In order to look at The Bloody Chamber as a set of interlinked stories which can be read in a variety of ways, I propose to use the ideas about language and myth as semiological systems that Barthes expounds in Mythologies. A brief account of Barthes views is therefore necessary.

Barthes, following Saussure, looks upon a story as comprising a semiological structure, with three terms – signifier, signified and sign. The signifier is the linguistic unit: word, sentence, story. The signified is the thing the signifier refers to, object, thought, concept. The sign is the unity that the signified and signifier constitute for us. Barthes gives the example of someone giving a bunch of roses as a token of their affection to someone. The roses are the signifier, the signified is their passion, and the sign is the unity of signifier and signified, ‘passionified’ roses, which we grasp in thought.
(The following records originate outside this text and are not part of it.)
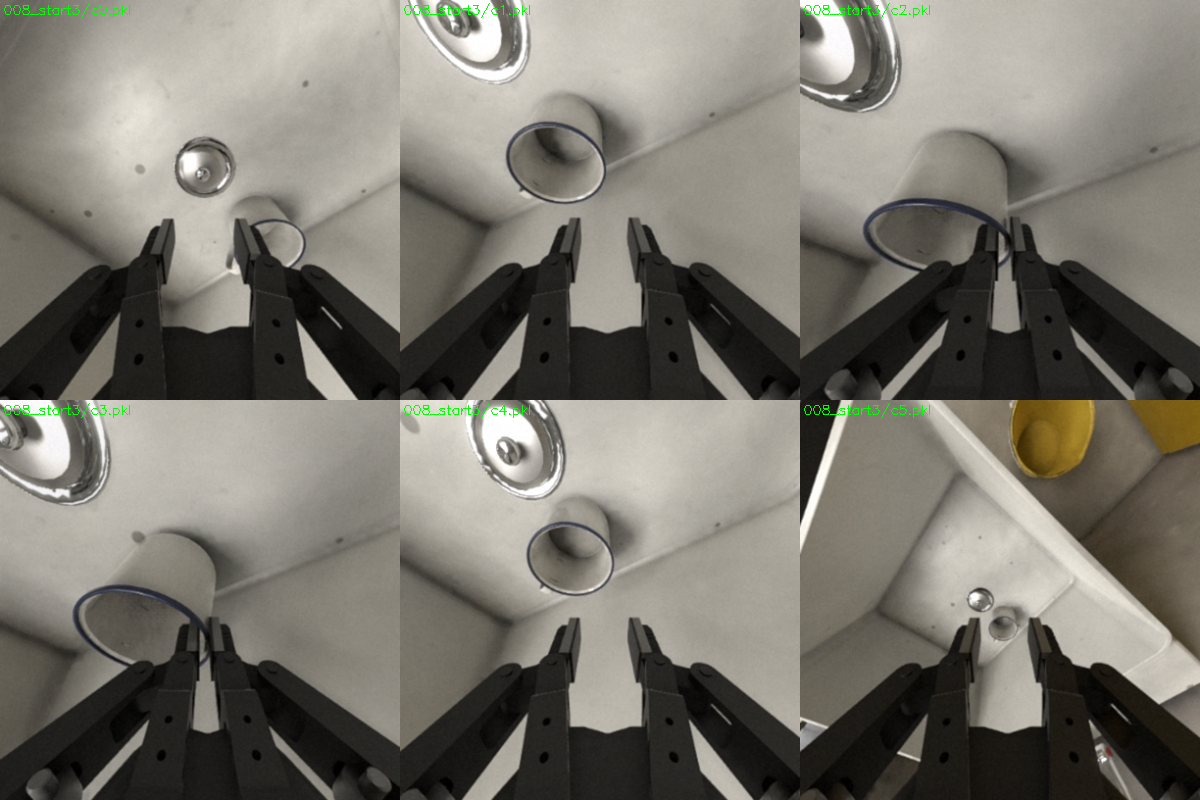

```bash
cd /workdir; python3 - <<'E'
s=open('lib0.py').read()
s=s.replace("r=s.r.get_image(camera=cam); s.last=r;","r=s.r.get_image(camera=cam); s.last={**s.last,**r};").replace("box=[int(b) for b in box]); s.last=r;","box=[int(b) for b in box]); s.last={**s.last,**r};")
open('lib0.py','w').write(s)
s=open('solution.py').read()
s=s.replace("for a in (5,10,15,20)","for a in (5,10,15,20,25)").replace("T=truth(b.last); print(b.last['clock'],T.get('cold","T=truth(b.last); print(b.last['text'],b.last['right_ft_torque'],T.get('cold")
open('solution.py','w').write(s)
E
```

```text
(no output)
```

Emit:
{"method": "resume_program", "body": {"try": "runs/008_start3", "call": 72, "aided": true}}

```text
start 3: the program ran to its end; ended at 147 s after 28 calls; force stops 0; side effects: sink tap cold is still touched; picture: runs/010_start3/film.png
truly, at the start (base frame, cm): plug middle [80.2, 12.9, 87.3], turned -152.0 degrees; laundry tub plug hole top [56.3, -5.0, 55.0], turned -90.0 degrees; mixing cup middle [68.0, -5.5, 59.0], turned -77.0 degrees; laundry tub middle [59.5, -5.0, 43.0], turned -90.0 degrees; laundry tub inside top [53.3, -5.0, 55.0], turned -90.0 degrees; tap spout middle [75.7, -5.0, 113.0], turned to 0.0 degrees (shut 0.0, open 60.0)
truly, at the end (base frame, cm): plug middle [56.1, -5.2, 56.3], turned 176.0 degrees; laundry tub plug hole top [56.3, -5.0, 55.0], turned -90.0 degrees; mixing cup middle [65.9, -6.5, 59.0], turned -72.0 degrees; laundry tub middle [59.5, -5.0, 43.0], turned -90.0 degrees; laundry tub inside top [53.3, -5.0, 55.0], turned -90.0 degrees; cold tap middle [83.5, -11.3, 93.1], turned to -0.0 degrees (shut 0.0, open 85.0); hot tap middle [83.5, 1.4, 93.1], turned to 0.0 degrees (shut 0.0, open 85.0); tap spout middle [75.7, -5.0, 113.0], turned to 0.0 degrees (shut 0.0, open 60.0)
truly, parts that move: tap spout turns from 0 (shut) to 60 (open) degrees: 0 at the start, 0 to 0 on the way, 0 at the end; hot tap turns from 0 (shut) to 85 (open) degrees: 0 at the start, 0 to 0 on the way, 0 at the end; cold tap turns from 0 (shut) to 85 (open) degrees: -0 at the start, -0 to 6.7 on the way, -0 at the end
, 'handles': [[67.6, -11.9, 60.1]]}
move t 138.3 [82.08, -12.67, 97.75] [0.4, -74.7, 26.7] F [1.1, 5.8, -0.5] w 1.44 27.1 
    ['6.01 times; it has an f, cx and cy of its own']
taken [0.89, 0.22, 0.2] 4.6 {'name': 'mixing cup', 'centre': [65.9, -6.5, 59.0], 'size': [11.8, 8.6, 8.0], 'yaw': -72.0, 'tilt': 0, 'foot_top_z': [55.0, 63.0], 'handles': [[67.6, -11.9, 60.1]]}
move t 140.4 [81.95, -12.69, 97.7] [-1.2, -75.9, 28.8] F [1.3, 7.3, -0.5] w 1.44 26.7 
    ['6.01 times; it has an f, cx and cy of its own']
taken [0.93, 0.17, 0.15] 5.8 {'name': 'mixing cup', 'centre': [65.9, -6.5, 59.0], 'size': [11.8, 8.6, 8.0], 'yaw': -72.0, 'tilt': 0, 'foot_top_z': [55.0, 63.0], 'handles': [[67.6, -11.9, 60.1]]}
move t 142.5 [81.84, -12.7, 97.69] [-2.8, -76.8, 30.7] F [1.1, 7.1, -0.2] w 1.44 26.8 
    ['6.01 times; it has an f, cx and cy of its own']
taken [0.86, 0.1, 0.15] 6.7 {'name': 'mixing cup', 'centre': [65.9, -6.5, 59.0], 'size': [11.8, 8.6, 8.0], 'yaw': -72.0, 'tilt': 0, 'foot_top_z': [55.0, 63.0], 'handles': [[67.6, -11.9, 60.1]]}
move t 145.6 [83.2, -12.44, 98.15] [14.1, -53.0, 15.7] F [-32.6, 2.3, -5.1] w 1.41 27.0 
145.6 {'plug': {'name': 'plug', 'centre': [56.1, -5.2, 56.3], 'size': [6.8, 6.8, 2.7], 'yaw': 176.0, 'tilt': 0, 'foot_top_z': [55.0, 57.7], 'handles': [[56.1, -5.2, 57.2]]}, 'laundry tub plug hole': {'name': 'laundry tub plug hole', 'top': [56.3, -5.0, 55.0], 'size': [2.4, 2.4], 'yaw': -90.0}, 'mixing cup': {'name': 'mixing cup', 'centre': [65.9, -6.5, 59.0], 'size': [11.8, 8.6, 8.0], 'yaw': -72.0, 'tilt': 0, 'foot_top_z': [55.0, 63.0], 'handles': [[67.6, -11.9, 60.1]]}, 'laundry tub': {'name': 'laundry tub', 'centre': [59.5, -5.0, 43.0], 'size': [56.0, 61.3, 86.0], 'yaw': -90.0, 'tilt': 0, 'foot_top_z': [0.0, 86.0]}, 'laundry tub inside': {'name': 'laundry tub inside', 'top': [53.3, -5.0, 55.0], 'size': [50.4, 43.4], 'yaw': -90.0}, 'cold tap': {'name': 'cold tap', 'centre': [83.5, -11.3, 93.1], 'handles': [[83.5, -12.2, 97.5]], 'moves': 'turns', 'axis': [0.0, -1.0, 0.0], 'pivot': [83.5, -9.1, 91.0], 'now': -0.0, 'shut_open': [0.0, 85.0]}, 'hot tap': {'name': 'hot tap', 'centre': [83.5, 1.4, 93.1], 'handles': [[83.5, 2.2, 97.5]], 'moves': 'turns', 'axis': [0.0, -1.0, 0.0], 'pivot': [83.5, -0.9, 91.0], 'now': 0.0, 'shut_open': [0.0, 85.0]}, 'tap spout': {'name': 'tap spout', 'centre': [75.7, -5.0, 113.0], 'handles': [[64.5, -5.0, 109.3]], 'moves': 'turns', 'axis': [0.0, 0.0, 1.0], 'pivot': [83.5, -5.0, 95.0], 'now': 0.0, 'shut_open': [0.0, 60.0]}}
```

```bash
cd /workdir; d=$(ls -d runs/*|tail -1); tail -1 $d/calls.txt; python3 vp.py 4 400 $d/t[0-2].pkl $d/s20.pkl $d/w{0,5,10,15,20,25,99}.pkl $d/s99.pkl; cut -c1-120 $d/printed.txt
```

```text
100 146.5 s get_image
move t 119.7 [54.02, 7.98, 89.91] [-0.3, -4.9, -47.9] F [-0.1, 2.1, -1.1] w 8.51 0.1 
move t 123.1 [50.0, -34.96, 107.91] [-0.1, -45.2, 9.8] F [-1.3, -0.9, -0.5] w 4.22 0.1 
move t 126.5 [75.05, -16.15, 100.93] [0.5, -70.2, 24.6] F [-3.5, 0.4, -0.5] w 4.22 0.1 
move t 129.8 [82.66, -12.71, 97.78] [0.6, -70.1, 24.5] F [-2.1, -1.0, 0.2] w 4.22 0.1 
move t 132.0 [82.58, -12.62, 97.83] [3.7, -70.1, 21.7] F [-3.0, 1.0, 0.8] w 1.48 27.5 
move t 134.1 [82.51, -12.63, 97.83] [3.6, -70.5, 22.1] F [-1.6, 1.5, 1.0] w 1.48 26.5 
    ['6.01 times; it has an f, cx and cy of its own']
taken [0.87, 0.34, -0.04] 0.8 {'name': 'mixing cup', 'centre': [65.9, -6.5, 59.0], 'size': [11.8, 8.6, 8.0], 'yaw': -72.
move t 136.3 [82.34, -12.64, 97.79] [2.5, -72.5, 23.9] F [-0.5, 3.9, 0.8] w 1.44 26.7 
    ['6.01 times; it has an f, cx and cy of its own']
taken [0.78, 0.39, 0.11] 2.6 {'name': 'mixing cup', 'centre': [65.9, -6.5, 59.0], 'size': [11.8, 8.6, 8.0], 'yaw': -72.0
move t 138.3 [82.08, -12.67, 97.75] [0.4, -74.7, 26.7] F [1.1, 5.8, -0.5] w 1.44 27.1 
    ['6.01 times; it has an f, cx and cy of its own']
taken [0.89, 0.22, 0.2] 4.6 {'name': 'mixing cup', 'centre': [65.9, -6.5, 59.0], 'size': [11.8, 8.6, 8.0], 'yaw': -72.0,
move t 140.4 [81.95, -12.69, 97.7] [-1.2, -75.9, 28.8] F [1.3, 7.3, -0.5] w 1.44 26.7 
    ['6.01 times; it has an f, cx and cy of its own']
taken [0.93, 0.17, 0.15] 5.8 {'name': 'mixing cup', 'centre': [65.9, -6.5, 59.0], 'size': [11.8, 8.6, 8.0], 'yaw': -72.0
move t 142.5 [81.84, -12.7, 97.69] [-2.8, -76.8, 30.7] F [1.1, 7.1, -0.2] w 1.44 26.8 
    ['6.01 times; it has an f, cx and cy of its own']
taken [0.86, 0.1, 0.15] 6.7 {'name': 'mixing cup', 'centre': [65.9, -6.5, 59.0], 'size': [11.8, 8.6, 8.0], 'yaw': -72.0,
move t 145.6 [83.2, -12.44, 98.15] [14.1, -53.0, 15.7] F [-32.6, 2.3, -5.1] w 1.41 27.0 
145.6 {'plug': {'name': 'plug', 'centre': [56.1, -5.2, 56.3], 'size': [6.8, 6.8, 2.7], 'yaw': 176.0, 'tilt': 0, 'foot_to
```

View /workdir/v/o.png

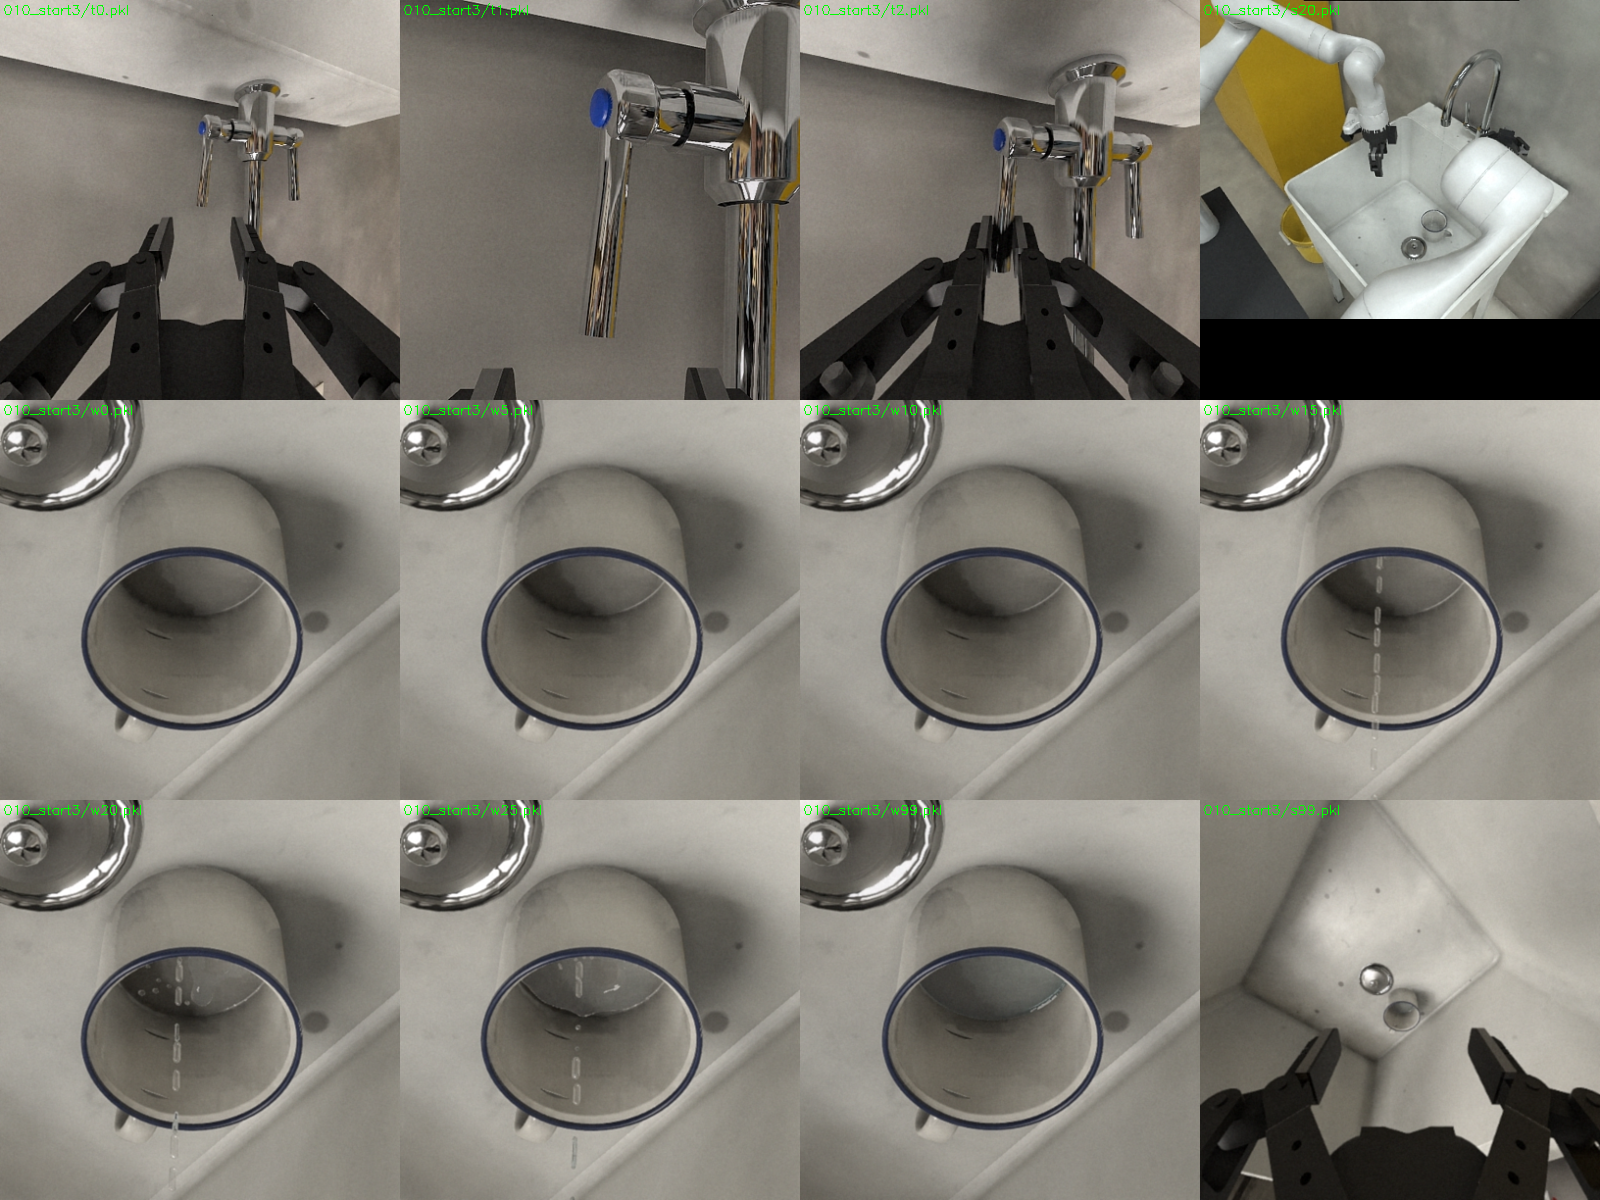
For Barthes, myth as a semiological system constitutes a second order semiological system. That is, in a myth, the signifier, the first tem in the semiology of myth, is already an item which is full of meaning, a sign. The following diagram should help to clarify Barthes point.

    signifier

    signified

                    sign

SIGNIFIER

SIGNIFIED

         SIGN

Here, the first order terms are given in lower case: signifier, signified and sign, and the second order, mythic, terms, are given in bold upper case: SIGNIFIER, SIGNIFIED, SIGN.

It may be easier to understand with an example.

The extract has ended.